Written by Dave Walker | Posted by:

Providence filmmaker Laura Colella’s new film is a heartwarming coming-of-age tale about a boy’s seminal summer.

Breakfast With Curtis is the third feature film from Providence, RI-filmmaker Laura Colella. The film takes place at “The Purple Citadel,” the brightly-painted, three-story home where Colella lives, and is loosely based on the lives of its bohemian inhabitants and the family next door. The actors play themselves, only slightly modified and renamed, and the inciting incidents that drive the very lean plotline were inspired by real events that took place between the neighbors. A buoyant and light-hearted charmer, Breakfast with Curtis tells the story of a boy finding his seminal summer amidst a throng of adults raucously and haphazardly discovering new beginnings of their own.

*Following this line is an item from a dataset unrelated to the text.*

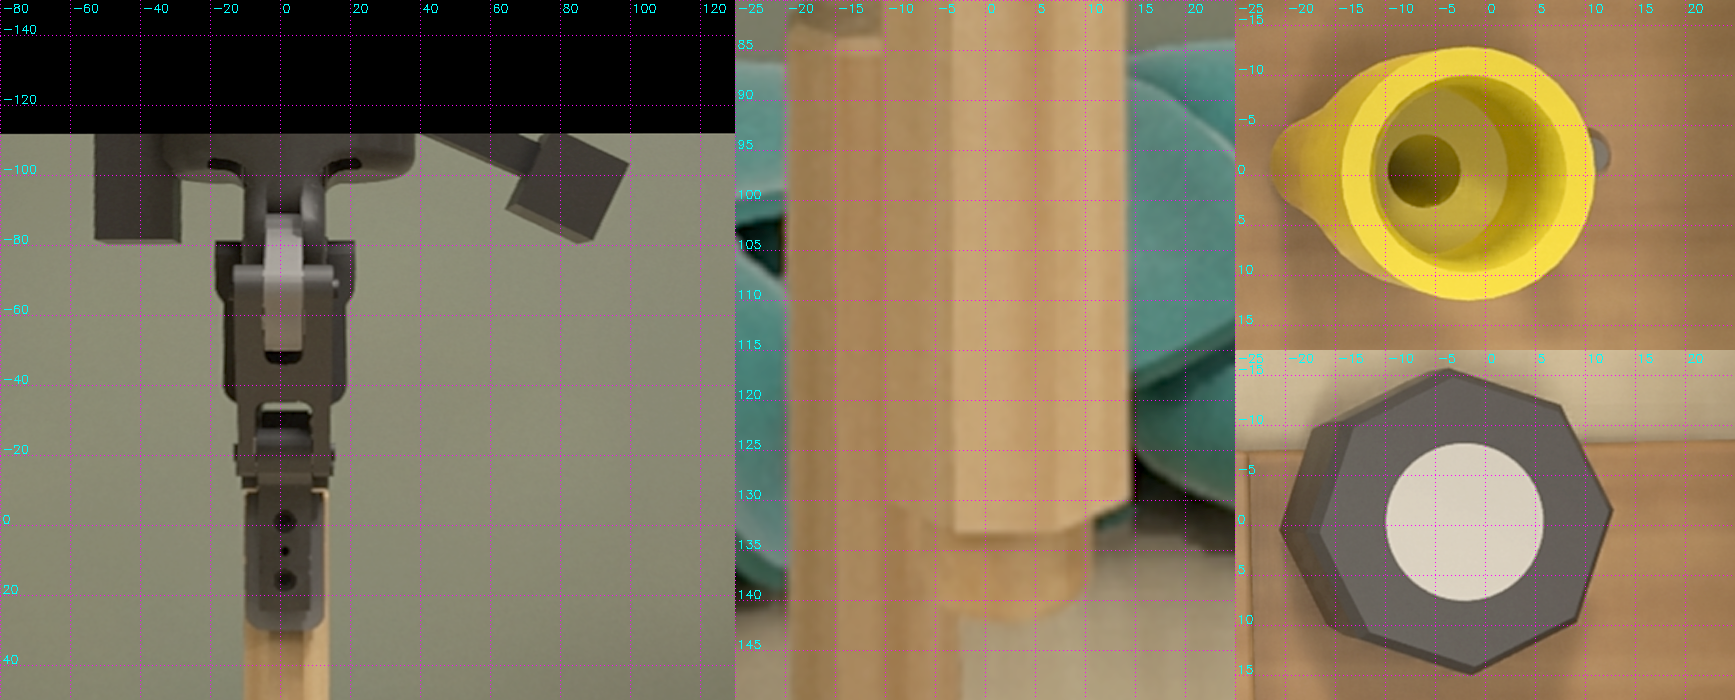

The film opens in the past, when an altercation between timid, nine-year-old Curtis and his next-door neighbor, the grizzled hippie Syd, creates rift between the two neighboring families. We fast forward several years to find Curtis as a tongue-tied adolescent, reclusive and alienated. Syd solicits him to help make a series of amateur Youtube videos to jump start Syd’s ailing book business. Although resistant to the idea at first, Curtis eventually pokes out of his shell, camcorder in hand, to follow Syd as he rambles about his front yard, pontificating about life, culture, antiquity and reveling in his exploits as a 1960s scene-ster.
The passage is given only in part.